Home > Recensioni > Threshold: Critical Energy
  • Threshold: Critical Energy

    Threshold

    Loudvision:
    Lettori:

Bella scaletta

Lo Jupiter di Gustav Holst dà inizio al primo vero lavoro live dei Threshold, se consideriamo la esigua durata di “Livedelica”. L’intro dal poema sinfonico “Planets” dà il la a due ore di ottimo prog metal, eseguito da questi ragazzi inglesi in una sera di giugno a Zoetermeer in Olanda. L’album può essere diviso in due tronconi: il primo CD con i pezzi più orecchiabili e di facile ascolto; il secondo con i brani più complicati e forse più intriganti della intera discografia del gruppo: in due parole quelli che sono diventati i classici del combo anglosassone.

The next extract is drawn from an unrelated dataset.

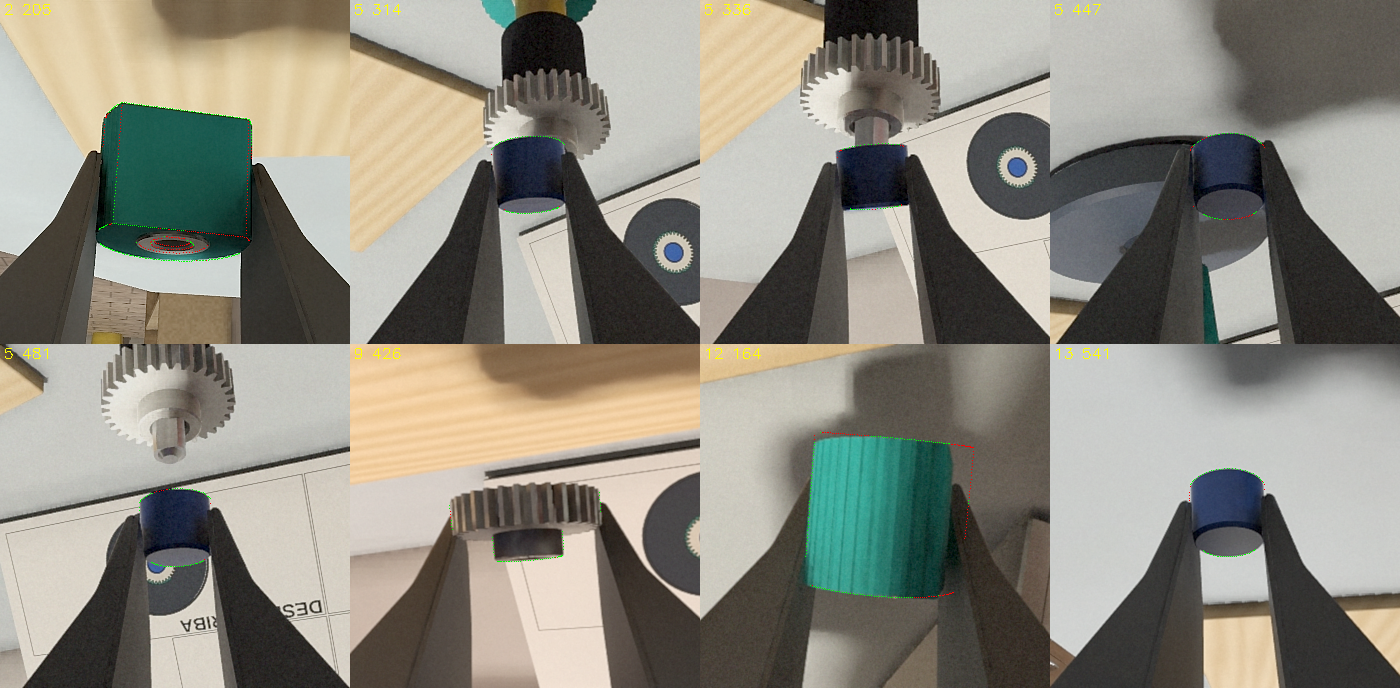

La band attinge a piene mani da tutti i dischi pubblicati, dando maggior risalto a quelli recenti, “Hyphotethical” e “Critical Mass”. Come prevedibile, compaiono anche un paio di tracce acustiche a seguito della realizzazione dello splendido CD del fan club, “Wireless”. In realtà, questi non sono pezzi comparsi sul disco unplugged, ma sono suonati perfettamenti e fanno da apripista alla canzone forse di maggiore resa di tutto i 120 minuti: la cosiddetta hybrid version di “Narcissus”, composta da una prima parte acustica e molto rilassante e una seconda elettrica e furibonda, in cui Karl Groom sfida a suon di duetti Richard West. Mac al microfono si destreggia piuttosto bene anche nelle songs in cui cantavano originariamente Glynn Morgan e Damian Wilson, ma purtroppo, nonostante la buona volontà, bisogna ammettere che in tali brani non eguaglia il livello dei suoi predecessori. Soprattutto “Innocent,” cantata da Morgan era un’altra cosa. Da aggiungere il discreto lavoro al basso di Steve Anderson, che non fa rimpiangere il fuggiasco Jon Jeary, fondatore del gruppo. Forse, una delle poche note stonate della scaletta è la mancanza di “Ravages Of Time”, però recuperata nei contenuti speciali del DVD. Per il resto, come direbbero i latini: nulla quaestio.